“3..2..1 Lillard long range three…WOOW! IT’S GOOD! The BUZZER!”
Abbiamo tutti in mente Dame Time mentre elimina i Thunder in Gara-5 al primo round, l’anno scorso. Momenti da urlo che ci vengono regalati ogni qual volta il tempo sta per scadere e il punteggio è in bilico. Nei primi anni Cinquanta il gioco era più lento e molto meno spettacolare, basti pensare che molte squadre, appena acquisivano un vantaggio, cominciavano a far “melina”.
Gli avversari potevano interrompere la rete di passaggi solo forzando i tiri liberi, strategia del “freeze-and-foul”. Molte partite duravano troppo: capitava che gli ultimi 4 minuti del quarto periodo durassero anche mezzora. Nei palazzetti non c’era una grande affluenza, e chi avrebbe voluto vedere le partite che finivano 19 a 18 (record della partita NBA con punteggio più basso)? Oppure partite in cui l’unico tiro in un intero periodo era il buzzer beater?
Nel 1954 Daniel Biasone, un italiano proprietario dei Syracuse Nationals, propose l’introduzione di un cronometro che limitasse la durata di ogni azione. Biasone calcolò che ogni squadra dovesse tirare in media 60 tiri ogni partita, dividendo i 2.880 secondi di una partita in 120 ottenne i noti 24 secondi. Con l’introduzione del cronometro in un solo anno il pubblico incrementò del 50%, i punti a partita in media per squadra passarono da 79.5 a 93.1 (oggi 111.5) e i tiri tentati in media a partita per squadra passarono da 75.4 a 86.4 (oggi 89.02).

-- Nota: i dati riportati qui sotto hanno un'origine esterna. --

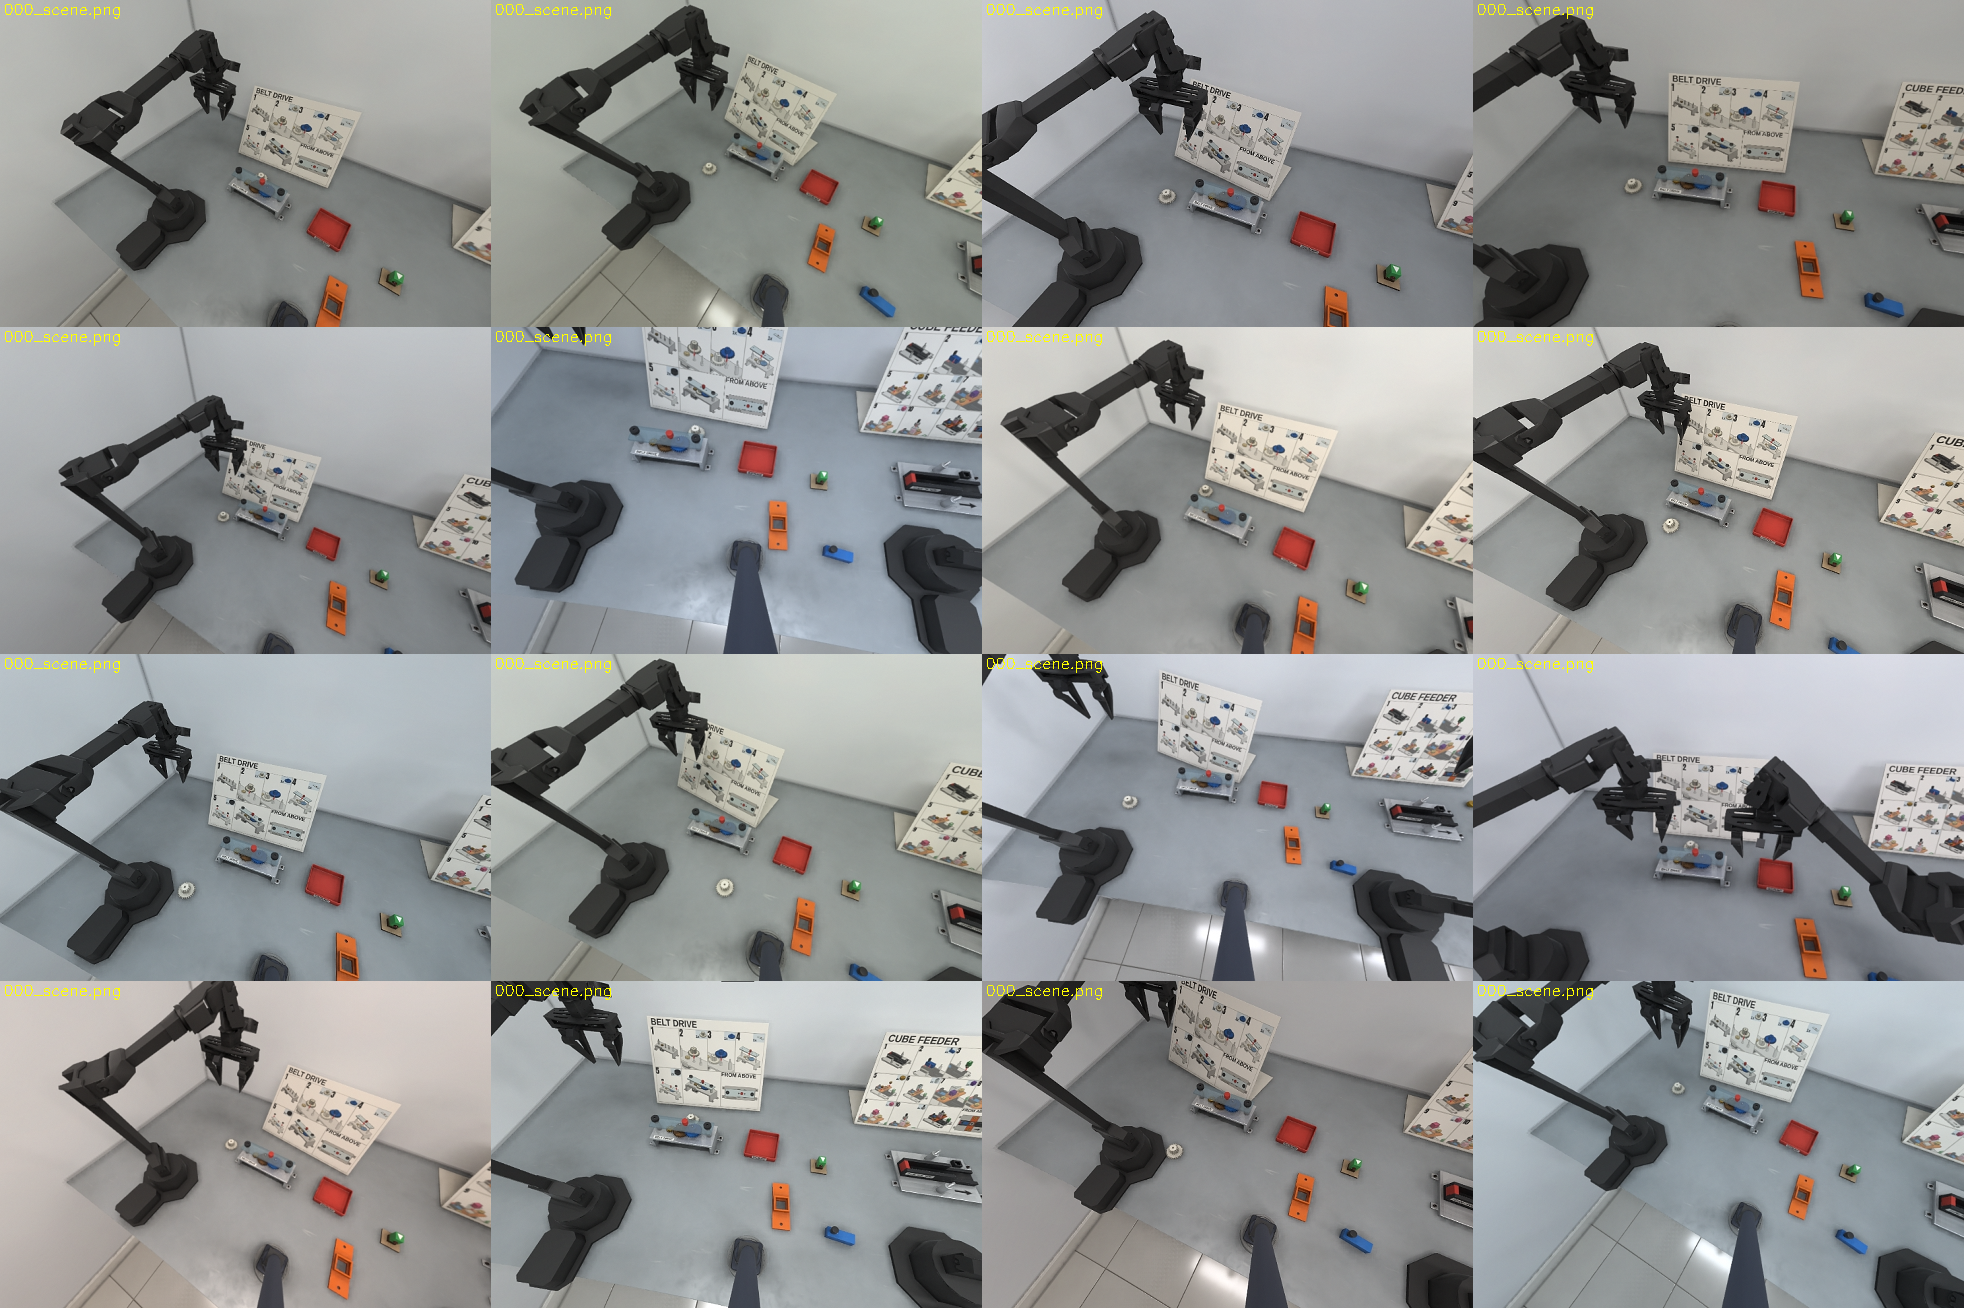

I giocatori – nei primi match dalla determinazione della regola di cui sopra – erano in preda all’ansia di dover tirare, con il risultato che le azioni duravano 8-10 secondi: un paio di passaggi senza schemi e il tiro conclusivo. In seguito, sia giocatori sia allenatori, si adeguarono alla novità e nacquero match combattuti fino all’ultimo istante. Ciliegina sulla torta: nel 1955 i Syracuse Nationals si adeguarono talmente bene alle nuove regole da vincere il campionato.
Nei primi tempi i “vettiquattrosecondisti” erano semplicemente i rookie con in mano un orologio mentre gridavano “Tempo!” ogni qual volta scadevano i 24 secondi. In breve tempo tutte le squadre adottarono i cronometri posizionati sopra i canestri e in zone del campo visibili al pubblico, ai giocatori e agli arbitri. Nella stagione 2011-12 venne aggiunta la possibilità di mostrare i decimi negli ultimi 5 secondi dell’azione.
Il basket NBA è stato il primo sport ad utilizzare i cronometri, in seguito molti altri sport ne hanno percorso la stessa strada aperta dalla lega. La FIBA, ad esempio, dal 1956 al 1999 permetteva che le azioni durassero sino a 30 secondi, solo nel 2000 ha portato il cronometro a 24 secondi.
La NCAA ha una storia a parte.
Negli anni ’80 in North Carolina, coach Dean Smith attuava la tattica dei 4 angoli nel momento in cui la sua squadra era in vantaggio e non voleva permettere agli avversari di rientrare. Nel 1982 North Carolina vinse il campionato, grazie anche alle strategie dell’allenatore e al rookie Michael Jordan. Nel 1983 la lega collegiale decise di allinearsi, per quanto possibile, al campionato professionistico e introdusse un limite alla durata di un’azione di 45 secondi in alcune conference e nel 1985 estese il vincolo a tutta la NCAA.